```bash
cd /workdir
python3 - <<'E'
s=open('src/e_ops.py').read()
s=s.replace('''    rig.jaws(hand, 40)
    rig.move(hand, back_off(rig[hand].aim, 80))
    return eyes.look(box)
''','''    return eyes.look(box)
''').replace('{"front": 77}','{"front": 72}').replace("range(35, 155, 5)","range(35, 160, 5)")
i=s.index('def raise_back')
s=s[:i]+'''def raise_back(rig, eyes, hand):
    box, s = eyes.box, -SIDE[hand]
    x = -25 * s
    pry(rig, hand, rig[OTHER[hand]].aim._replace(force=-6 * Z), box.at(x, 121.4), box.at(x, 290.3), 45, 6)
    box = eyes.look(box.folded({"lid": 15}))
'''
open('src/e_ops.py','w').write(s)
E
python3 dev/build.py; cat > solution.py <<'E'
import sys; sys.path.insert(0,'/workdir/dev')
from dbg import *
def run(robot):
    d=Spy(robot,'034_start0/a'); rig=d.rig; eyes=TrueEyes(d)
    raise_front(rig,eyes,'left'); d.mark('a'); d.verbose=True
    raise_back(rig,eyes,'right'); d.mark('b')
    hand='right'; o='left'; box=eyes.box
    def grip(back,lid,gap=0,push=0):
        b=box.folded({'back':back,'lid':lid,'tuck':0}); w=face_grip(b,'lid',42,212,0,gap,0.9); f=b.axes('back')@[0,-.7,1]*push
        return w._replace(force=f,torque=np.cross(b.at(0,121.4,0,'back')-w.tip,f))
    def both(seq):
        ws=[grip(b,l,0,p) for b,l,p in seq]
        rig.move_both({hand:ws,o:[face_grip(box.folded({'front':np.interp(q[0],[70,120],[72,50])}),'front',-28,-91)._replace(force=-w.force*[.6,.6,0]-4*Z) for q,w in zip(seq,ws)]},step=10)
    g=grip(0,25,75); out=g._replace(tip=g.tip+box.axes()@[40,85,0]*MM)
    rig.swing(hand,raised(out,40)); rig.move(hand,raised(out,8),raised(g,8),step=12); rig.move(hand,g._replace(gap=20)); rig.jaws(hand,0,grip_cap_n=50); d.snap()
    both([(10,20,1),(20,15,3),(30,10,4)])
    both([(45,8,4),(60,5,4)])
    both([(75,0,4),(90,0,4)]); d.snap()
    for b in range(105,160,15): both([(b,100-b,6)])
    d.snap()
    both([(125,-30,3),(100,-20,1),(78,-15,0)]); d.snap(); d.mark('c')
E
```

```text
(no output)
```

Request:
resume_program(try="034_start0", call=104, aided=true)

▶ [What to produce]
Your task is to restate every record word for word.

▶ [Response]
```bash
cd /workdir
python3 - <<'E'
s=open('src/e_ops.py').read()
s=s.replace('''    rig.jaws(hand, 40)
    rig.move(hand, back_off(rig[hand].aim, 80))
    return eyes.look(box)
''','''    return eyes.look(box)
''').replace('{"front": 77}','{"front": 72}').replace("range(35, 155, 5)","range(35, 160, 5)")
i=s.index('def raise_back')
s=s[:i]+'''def raise_back(rig, eyes, hand):
    box, s = eyes.box, -SIDE[hand]
    x = -25 * s
    pry(rig, hand, rig[OTHER[hand]].aim._replace(force=-6 * Z), box.at(x, 121.4), box.at(x, 290.3), 45, 6)
    box = eyes.look(box.folded({"lid": 15}))
'''
open('src/e_ops.py','w').write(s)
E
python3 dev/build.py; cat > solution.py <<'E'
import sys; sys.path.insert(0,'/workdir/dev')
from dbg import *
def run(robot):
    d=Spy(robot,'034_start0/a'); rig=d.rig; eyes=TrueEyes(d)
    raise_front(rig,eyes,'left'); d.mark('a'); d.verbose=True
    raise_back(rig,eyes,'right'); d.mark('b')
    hand='right'; o='left'; box=eyes.box
    def grip(back,lid,gap=0,push=0):
        b=box.folded({'back':back,'lid':lid,'tuck':0}); w=face_grip(b,'lid',42,212,0,gap,0.9); f=b.axes('back')@[0,-.7,1]*push
        return w._replace(force=f,torque=np.cross(b.at(0,121.4,0,'back')-w.tip,f))
    def both(seq):
        ws=[grip(b,l,0,p) for b,l,p in seq]
        rig.move_both({hand:ws,o:[face_grip(box.folded({'front':np.interp(q[0],[70,120],[72,50])}),'front',-28,-91)._replace(force=-w.force*[.6,.6,0]-4*Z) for q,w in zip(seq,ws)]},step=10)
    g=grip(0,25,75); out=g._replace(tip=g.tip+box.axes()@[40,85,0]*MM)
    rig.swing(hand,raised(out,40)); rig.move(hand,raised(out,8),raised(g,8),step=12); rig.move(hand,g._replace(gap=20)); rig.jaws(hand,0,grip_cap_n=50); d.snap()
    both([(10,20,1),(20,15,3),(30,10,4)])
    both([(45,8,4),(60,5,4)])
    both([(75,0,4),(90,0,4)]); d.snap()
    for b in range(105,160,15): both([(b,100-b,6)])
    d.snap()
    both([(125,-30,3),(100,-20,1),(78,-15,0)]); d.snap(); d.mark('c')
E
```

```text
(no output)
```

Request:
resume_program(try="034_start0", call=104, aided=true)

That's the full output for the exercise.